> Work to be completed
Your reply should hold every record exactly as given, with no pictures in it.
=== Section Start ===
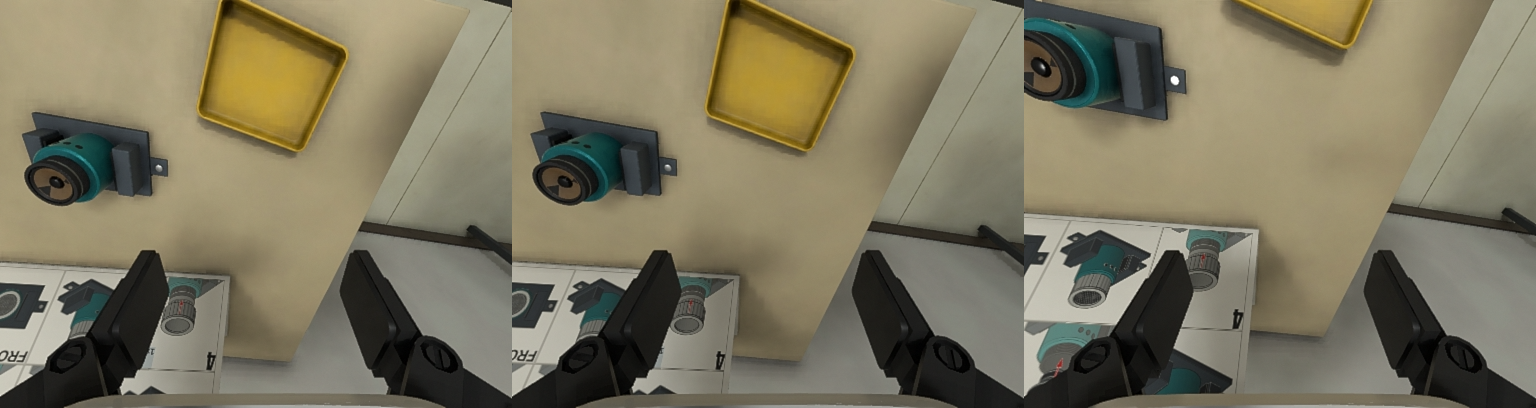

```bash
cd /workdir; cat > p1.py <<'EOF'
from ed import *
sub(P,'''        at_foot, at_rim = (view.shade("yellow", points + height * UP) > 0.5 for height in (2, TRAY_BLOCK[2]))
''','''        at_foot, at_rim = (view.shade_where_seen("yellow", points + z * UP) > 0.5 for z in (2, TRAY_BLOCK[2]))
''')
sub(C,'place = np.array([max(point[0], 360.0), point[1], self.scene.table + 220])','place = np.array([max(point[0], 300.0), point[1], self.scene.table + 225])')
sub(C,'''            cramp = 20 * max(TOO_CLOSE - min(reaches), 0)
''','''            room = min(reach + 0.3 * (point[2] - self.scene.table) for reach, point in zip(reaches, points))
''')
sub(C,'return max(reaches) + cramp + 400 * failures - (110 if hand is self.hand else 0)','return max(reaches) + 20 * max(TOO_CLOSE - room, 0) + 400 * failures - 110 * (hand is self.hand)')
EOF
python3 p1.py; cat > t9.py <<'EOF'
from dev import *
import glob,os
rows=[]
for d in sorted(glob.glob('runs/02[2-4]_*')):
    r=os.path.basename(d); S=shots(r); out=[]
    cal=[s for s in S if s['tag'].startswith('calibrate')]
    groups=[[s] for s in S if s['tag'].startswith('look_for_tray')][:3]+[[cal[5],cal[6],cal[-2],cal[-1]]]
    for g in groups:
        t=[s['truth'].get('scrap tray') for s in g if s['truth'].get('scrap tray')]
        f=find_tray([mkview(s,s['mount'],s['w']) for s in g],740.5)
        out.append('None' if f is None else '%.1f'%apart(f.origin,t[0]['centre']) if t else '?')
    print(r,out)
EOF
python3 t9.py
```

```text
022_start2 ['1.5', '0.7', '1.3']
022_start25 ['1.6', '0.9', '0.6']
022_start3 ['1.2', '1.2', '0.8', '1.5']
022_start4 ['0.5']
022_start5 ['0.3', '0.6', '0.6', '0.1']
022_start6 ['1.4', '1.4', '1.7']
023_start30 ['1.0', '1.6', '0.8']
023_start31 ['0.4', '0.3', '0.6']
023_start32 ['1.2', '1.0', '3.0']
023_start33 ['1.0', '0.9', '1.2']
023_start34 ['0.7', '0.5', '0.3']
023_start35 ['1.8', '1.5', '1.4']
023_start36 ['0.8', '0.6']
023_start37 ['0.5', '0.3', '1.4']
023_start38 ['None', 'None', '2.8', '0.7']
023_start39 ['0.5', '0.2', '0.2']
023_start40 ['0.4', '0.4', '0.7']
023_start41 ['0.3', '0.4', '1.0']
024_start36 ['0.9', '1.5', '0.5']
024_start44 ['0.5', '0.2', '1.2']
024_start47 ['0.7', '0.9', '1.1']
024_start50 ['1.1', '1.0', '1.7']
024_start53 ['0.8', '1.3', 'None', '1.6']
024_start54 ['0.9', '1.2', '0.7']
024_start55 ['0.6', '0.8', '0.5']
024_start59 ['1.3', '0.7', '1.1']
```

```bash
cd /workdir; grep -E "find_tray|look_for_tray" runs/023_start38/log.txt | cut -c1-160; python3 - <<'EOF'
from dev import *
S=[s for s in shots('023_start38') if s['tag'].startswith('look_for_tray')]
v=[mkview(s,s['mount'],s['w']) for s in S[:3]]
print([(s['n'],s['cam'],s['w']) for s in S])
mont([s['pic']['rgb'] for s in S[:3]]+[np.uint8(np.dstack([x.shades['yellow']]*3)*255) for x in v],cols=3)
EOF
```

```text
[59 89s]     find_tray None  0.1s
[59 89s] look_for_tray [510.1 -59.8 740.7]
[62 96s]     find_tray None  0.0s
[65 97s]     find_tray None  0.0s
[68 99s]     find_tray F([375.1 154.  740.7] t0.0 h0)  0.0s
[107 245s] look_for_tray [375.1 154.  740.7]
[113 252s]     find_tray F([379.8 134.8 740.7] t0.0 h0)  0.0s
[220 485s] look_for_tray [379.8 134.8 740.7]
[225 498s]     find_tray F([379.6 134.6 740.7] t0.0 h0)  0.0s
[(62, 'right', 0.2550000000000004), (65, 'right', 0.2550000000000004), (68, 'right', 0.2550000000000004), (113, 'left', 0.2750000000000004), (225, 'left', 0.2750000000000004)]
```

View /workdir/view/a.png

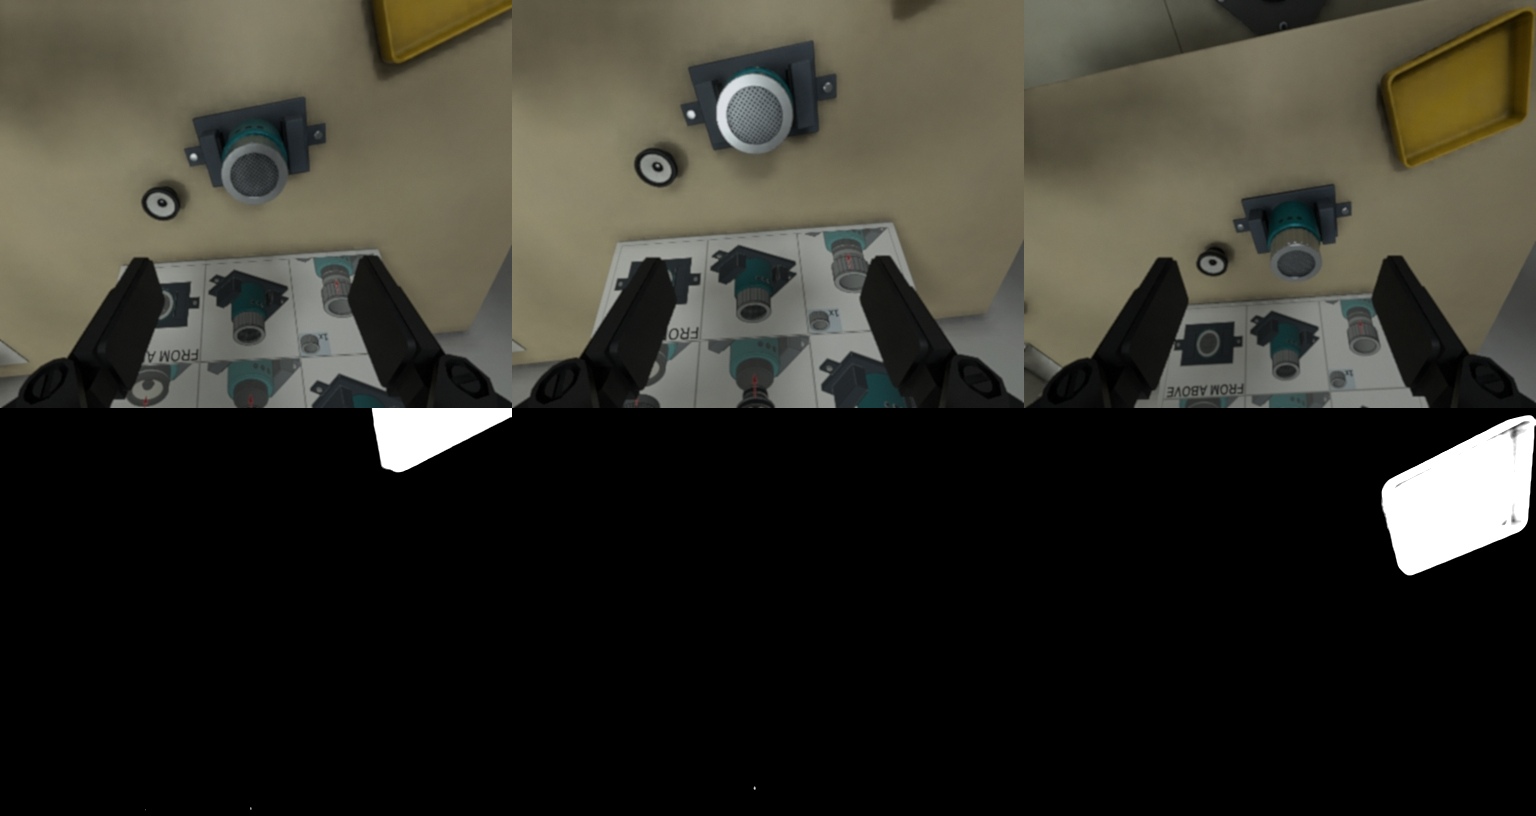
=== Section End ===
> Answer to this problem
```bash
cd /workdir; cat > p1.py <<'EOF'
from ed import *
sub(P,'''        at_foot, at_rim = (view.shade("yellow", points + height * UP) > 0.5 for height in (2, TRAY_BLOCK[2]))
''','''        at_foot, at_rim = (view.shade_where_seen("yellow", points + z * UP) > 0.5 for z in (2, TRAY_BLOCK[2]))
''')
sub(C,'place = np.array([max(point[0], 360.0), point[1], self.scene.table + 220])','place = np.array([max(point[0], 300.0), point[1], self.scene.table + 225])')
sub(C,'''            cramp = 20 * max(TOO_CLOSE - min(reaches), 0)
''','''            room = min(reach + 0.3 * (point[2] - self.scene.table) for reach, point in zip(reaches, points))
''')
sub(C,'return max(reaches) + cramp + 400 * failures - (110 if hand is self.hand else 0)','return max(reaches) + 20 * max(TOO_CLOSE - room, 0) + 400 * failures - 110 * (hand is self.hand)')
EOF
python3 p1.py; cat > t9.py <<'EOF'
from dev import *
import glob,os
rows=[]
for d in sorted(glob.glob('runs/02[2-4]_*')):
    r=os.path.basename(d); S=shots(r); out=[]
    cal=[s for s in S if s['tag'].startswith('calibrate')]
    groups=[[s] for s in S if s['tag'].startswith('look_for_tray')][:3]+[[cal[5],cal[6],cal[-2],cal[-1]]]
    for g in groups:
        t=[s['truth'].get('scrap tray') for s in g if s['truth'].get('scrap tray')]
        f=find_tray([mkview(s,s['mount'],s['w']) for s in g],740.5)
        out.append('None' if f is None else '%.1f'%apart(f.origin,t[0]['centre']) if t else '?')
    print(r,out)
EOF
python3 t9.py
```

```text
022_start2 ['1.5', '0.7', '1.3']
022_start25 ['1.6', '0.9', '0.6']
022_start3 ['1.2', '1.2', '0.8', '1.5']
022_start4 ['0.5']
022_start5 ['0.3', '0.6', '0.6', '0.1']
022_start6 ['1.4', '1.4', '1.7']
023_start30 ['1.0', '1.6', '0.8']
023_start31 ['0.4', '0.3', '0.6']
023_start32 ['1.2', '1.0', '3.0']
023_start33 ['1.0', '0.9', '1.2']
023_start34 ['0.7', '0.5', '0.3']
023_start35 ['1.8', '1.5', '1.4']
023_start36 ['0.8', '0.6']
023_start37 ['0.5', '0.3', '1.4']
023_start38 ['None', 'None', '2.8', '0.7']
023_start39 ['0.5', '0.2', '0.2']
023_start40 ['0.4', '0.4', '0.7']
023_start41 ['0.3', '0.4', '1.0']
024_start36 ['0.9', '1.5', '0.5']
024_start44 ['0.5', '0.2', '1.2']
024_start47 ['0.7', '0.9', '1.1']
024_start50 ['1.1', '1.0', '1.7']
024_start53 ['0.8', '1.3', 'None', '1.6']
024_start54 ['0.9', '1.2', '0.7']
024_start55 ['0.6', '0.8', '0.5']
024_start59 ['1.3', '0.7', '1.1']
```

```bash
cd /workdir; grep -E "find_tray|look_for_tray" runs/023_start38/log.txt | cut -c1-160; python3 - <<'EOF'
from dev import *
S=[s for s in shots('023_start38') if s['tag'].startswith('look_for_tray')]
v=[mkview(s,s['mount'],s['w']) for s in S[:3]]
print([(s['n'],s['cam'],s['w']) for s in S])
mont([s['pic']['rgb'] for s in S[:3]]+[np.uint8(np.dstack([x.shades['yellow']]*3)*255) for x in v],cols=3)
EOF
```

```text
[59 89s]     find_tray None  0.1s
[59 89s] look_for_tray [510.1 -59.8 740.7]
[62 96s]     find_tray None  0.0s
[65 97s]     find_tray None  0.0s
[68 99s]     find_tray F([375.1 154.  740.7] t0.0 h0)  0.0s
[107 245s] look_for_tray [375.1 154.  740.7]
[113 252s]     find_tray F([379.8 134.8 740.7] t0.0 h0)  0.0s
[220 485s] look_for_tray [379.8 134.8 740.7]
[225 498s]     find_tray F([379.6 134.6 740.7] t0.0 h0)  0.0s
[(62, 'right', 0.2550000000000004), (65, 'right', 0.2550000000000004), (68, 'right', 0.2550000000000004), (113, 'left', 0.2750000000000004), (225, 'left', 0.2750000000000004)]
```

View /workdir/view/a.png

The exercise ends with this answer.